Don't fret about overeating during the holidays. Worrying too much may push you to overindulge. So relax and keep moderation in mind.
You may think that the average American gains five pounds during the holidays, but Joy Short, the director of nutrition and dietetics at Saint Louis University in Missouri, notes that this popular notion is an exaggeration. "Most people, if they gain anything, pick up one-half to two pounds," she says. Still, a pound every year can add up.
Short offers tips for the diet-minded—which may help you stick with healthy foods in moderation:
- Think color when putting food on your plate. The white plate—turkey, stuffing, mashed potatoes gravy and a roll—should be counterbalanced with colorful and more nutritionally valuable fruits and vegetables.
- Some "bad" foods are better than others. While pecan nuts have been linked with a reduced risk of type 2 diabetes, pecan pie is loaded with calories. However, apple pie has less sugar and calories, and is also a good source of beta-carotene.

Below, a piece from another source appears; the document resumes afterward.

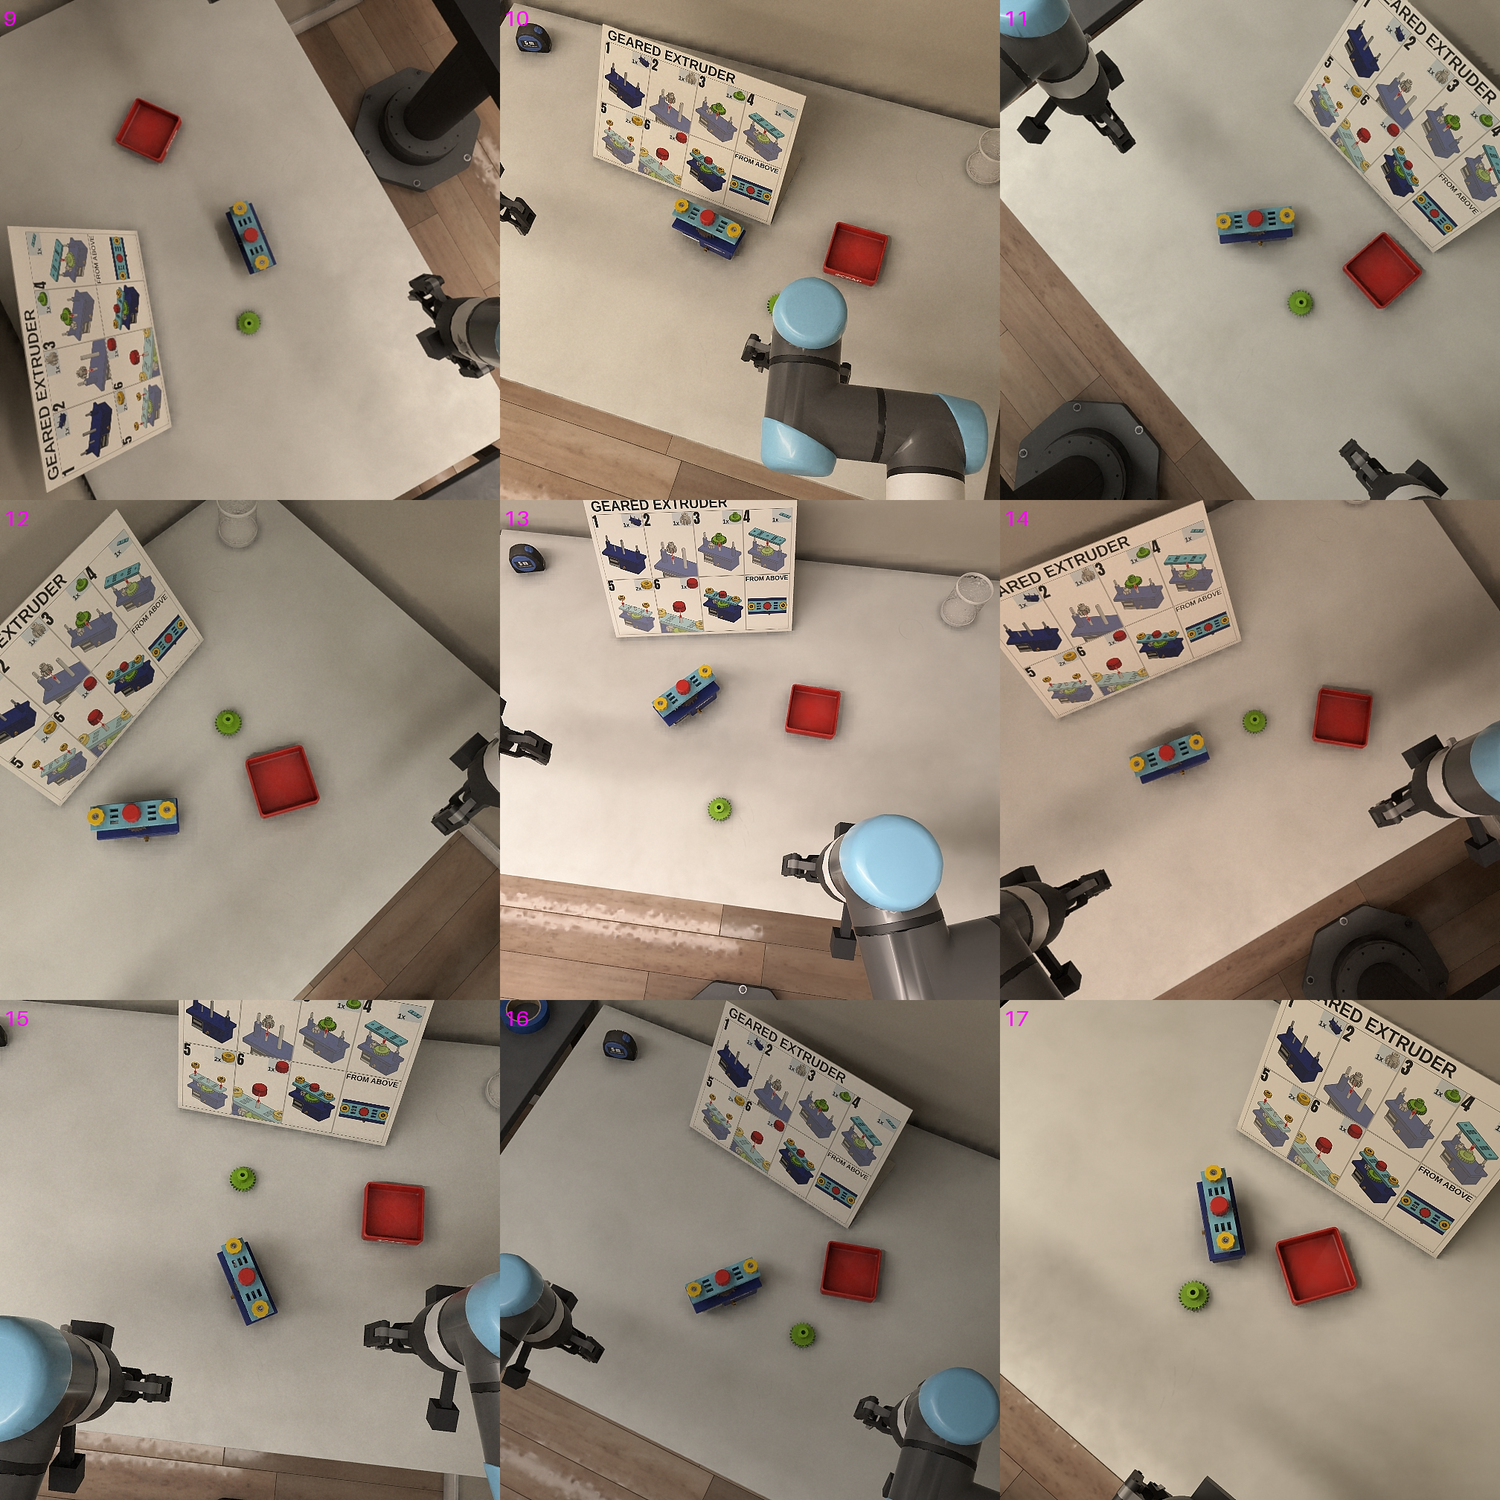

- Hard cheeses have less fat than soft cheeses. Picking the most flavorful ones, notes Short, is a good way to eat smaller portions. Also, it's better to choose multigrain crackers over buttery ones.
- If you drink, alternate with water; dehydration causes hangovers. Skip the eggnog, since it's high in saturated fat. Stick with red wine and dark beer, which have antioxidants that may help fight cancer and heart disease.
- Go for fewer toppings—be it gravy, dressing or sour cream—and dish up smaller portions. "After all," says Short, "the first bite of an indulgent food tastes like the last. You don't really need a huge amount to satisfy your craving."
"When you obsess about what to eat at a holiday gathering, you get into that all-or-nothing mentality," says Short. "Then you overindulge and that leads to self-defeat."